To occupy and maintain spatial territories, C. udensis had to
maintain sexual reproduction due to the instability of water, heat,
climate, and other environmental factors in the subalpine environment.
Thus, both the diploid and tetraploid populations preserved the sexual
reproduction system through seeds as the main forms, and the ancestral
diploids sustained a higher rate of sexual reproduction than did the
tetraploids. Furthermore, C. udensis is a perennial rosette
herbaceous species that grows under the shade of forests. Its population
distribution was limited by changes in the canopy density of forest
communities, environmental temperature, soil moisture, and the thickness
of the humus layer. In conjunction with the lower altitudes of the
geographical distribution areas of C. udensis , the decomposition
period of humus gradually shortened. The humus soil layer that the seeds
of C. udensis depended on for dormancy and germination gradually
became a limiting factor for sustaining the population. During the
evolutionary process, the tetraploids might decrease the rate of sexual
reproduction and increase clonal growth to stabilize the population.

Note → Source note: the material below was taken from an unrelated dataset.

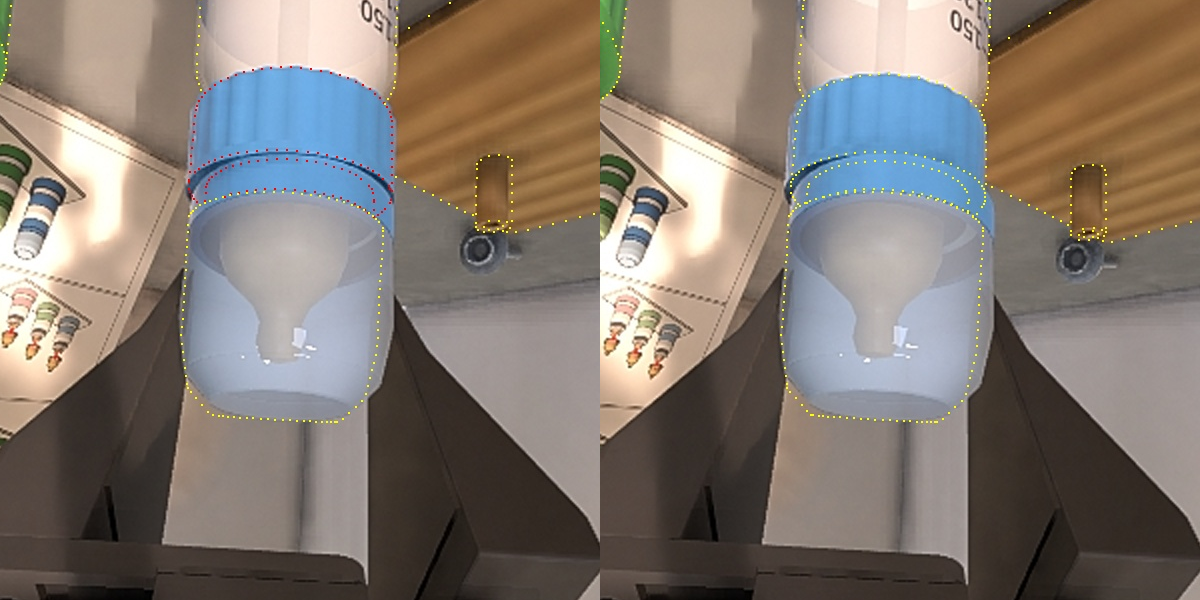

As both the sexual reproduction and asexual reproduction of plants can
contribute to risk sharing and resource acquisition capacities in plaque
habitats, as well as the maintenance of genetic diversity, plants can
adopt reproductive trade-off strategies under different environments
(Zhang et al., 2015). Generally, habitats under forest shade are not
helpful for seed germination and seedling growth. C. udensiswould propagate offspring through clonal growth that could overcome the
disadvantage of seedlings that are growing under the forest canopy. When
fierce intraspecific competition is restricted by density, plants can
avoid intraspecific competition by creating more resources to invest in
seed reproduction through its own hormone regulation within a limited
space. Therefore, to adapt to the changing subalpine environment, the
diploids and tetraploids of C. udensis evolved into a facultative
clone species, which would maintain population stability and
reproduction through both seed reproduction and clone growth.